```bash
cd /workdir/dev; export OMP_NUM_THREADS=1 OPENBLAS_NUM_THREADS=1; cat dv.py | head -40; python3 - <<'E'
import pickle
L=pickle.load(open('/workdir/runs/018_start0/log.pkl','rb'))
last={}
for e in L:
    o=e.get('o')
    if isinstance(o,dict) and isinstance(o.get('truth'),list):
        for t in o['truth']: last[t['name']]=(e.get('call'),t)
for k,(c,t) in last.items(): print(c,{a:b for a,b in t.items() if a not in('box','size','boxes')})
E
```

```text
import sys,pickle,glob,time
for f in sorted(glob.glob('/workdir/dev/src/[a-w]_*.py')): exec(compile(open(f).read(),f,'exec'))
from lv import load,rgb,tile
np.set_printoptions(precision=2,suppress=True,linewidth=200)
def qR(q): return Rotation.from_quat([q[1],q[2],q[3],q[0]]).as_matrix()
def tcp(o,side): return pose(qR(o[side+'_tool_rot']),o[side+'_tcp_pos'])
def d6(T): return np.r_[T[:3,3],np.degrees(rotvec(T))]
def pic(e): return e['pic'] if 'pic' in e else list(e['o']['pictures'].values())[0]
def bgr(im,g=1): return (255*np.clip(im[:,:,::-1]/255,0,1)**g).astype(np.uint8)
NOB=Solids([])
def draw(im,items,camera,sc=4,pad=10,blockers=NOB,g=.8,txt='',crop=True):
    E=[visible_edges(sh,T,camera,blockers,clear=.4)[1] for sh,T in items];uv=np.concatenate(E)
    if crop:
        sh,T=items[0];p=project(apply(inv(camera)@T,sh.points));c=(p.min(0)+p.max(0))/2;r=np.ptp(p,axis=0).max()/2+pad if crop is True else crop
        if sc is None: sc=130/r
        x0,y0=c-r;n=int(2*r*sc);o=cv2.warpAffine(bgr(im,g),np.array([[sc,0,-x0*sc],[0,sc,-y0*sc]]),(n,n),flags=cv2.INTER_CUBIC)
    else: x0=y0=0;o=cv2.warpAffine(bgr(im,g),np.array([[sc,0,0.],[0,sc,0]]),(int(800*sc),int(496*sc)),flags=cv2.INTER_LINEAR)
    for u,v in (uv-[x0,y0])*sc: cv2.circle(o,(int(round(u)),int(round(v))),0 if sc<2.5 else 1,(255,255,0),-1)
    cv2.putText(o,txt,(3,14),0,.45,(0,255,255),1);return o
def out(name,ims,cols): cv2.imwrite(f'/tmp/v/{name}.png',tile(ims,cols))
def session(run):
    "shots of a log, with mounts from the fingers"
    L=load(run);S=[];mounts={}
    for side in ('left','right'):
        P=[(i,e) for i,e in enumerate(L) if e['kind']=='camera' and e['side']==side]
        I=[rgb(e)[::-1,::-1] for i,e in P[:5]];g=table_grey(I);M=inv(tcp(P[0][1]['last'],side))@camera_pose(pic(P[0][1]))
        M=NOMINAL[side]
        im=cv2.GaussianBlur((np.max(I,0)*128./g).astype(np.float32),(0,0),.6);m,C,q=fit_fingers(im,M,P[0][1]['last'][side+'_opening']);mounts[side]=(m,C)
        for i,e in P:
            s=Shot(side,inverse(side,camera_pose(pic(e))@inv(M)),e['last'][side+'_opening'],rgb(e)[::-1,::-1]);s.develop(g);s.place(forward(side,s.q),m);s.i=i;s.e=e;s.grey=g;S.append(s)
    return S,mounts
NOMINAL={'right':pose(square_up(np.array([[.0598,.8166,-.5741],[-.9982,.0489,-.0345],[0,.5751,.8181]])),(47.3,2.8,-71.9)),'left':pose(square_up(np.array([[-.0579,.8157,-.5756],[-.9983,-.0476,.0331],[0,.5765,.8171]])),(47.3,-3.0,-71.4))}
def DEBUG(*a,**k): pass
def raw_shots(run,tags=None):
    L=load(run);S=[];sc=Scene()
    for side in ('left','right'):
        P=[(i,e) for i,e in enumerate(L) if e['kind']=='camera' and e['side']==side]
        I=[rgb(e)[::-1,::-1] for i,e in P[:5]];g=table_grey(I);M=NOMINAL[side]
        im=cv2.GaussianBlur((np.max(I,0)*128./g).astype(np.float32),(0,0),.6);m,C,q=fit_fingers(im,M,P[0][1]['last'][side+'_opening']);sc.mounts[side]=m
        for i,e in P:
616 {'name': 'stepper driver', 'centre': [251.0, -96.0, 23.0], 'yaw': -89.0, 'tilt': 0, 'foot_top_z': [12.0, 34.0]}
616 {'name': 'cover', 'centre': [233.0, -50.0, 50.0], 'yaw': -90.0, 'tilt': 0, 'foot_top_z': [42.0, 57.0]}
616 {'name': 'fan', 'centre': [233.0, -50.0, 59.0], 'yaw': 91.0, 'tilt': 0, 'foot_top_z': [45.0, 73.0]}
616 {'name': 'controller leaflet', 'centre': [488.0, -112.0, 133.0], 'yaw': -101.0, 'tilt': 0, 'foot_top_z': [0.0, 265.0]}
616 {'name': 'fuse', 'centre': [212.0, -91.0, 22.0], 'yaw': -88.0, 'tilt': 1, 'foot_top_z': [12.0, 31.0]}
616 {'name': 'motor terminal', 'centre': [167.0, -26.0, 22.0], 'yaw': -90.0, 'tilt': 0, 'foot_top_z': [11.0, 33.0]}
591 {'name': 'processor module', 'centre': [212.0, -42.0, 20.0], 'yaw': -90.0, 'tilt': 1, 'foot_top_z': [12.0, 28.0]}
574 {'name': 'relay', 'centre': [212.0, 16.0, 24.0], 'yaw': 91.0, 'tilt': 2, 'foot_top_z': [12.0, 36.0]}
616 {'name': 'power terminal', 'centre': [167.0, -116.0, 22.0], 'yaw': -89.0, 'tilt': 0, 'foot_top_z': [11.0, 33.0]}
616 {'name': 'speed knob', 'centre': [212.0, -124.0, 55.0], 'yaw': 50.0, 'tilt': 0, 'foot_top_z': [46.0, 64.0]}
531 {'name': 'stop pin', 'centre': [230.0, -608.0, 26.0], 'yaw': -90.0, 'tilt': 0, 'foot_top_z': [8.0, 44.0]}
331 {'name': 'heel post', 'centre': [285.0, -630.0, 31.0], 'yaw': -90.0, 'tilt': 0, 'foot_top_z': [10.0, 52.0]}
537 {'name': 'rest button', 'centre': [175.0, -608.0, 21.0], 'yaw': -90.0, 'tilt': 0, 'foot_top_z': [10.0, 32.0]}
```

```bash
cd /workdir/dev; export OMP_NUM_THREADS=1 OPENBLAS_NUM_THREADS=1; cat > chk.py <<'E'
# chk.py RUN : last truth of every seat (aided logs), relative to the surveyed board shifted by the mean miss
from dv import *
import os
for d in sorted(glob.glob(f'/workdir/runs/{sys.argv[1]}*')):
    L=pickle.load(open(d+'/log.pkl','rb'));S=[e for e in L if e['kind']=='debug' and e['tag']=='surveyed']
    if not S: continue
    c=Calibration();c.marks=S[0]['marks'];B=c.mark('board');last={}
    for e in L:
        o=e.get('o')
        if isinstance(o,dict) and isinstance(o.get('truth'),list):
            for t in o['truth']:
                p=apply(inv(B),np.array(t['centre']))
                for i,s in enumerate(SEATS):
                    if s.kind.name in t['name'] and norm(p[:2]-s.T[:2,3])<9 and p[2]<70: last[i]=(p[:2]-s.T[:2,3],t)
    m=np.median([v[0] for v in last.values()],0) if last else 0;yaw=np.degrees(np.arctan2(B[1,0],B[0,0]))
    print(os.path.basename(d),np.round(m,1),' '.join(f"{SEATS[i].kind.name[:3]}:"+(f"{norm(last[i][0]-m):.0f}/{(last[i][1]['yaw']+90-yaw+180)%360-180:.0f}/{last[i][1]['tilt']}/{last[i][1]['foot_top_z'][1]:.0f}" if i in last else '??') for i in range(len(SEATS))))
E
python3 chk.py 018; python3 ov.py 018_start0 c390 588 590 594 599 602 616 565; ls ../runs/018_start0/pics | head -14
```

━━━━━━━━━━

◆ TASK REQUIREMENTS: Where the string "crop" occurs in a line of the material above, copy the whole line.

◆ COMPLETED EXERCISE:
def draw(im,items,camera,sc=4,pad=10,blockers=NOB,g=.8,txt='',crop=True):
    if crop:
        sh,T=items[0];p=project(apply(inv(camera)@T,sh.points));c=(p.min(0)+p.max(0))/2;r=np.ptp(p,axis=0).max()/2+pad if crop is True else crop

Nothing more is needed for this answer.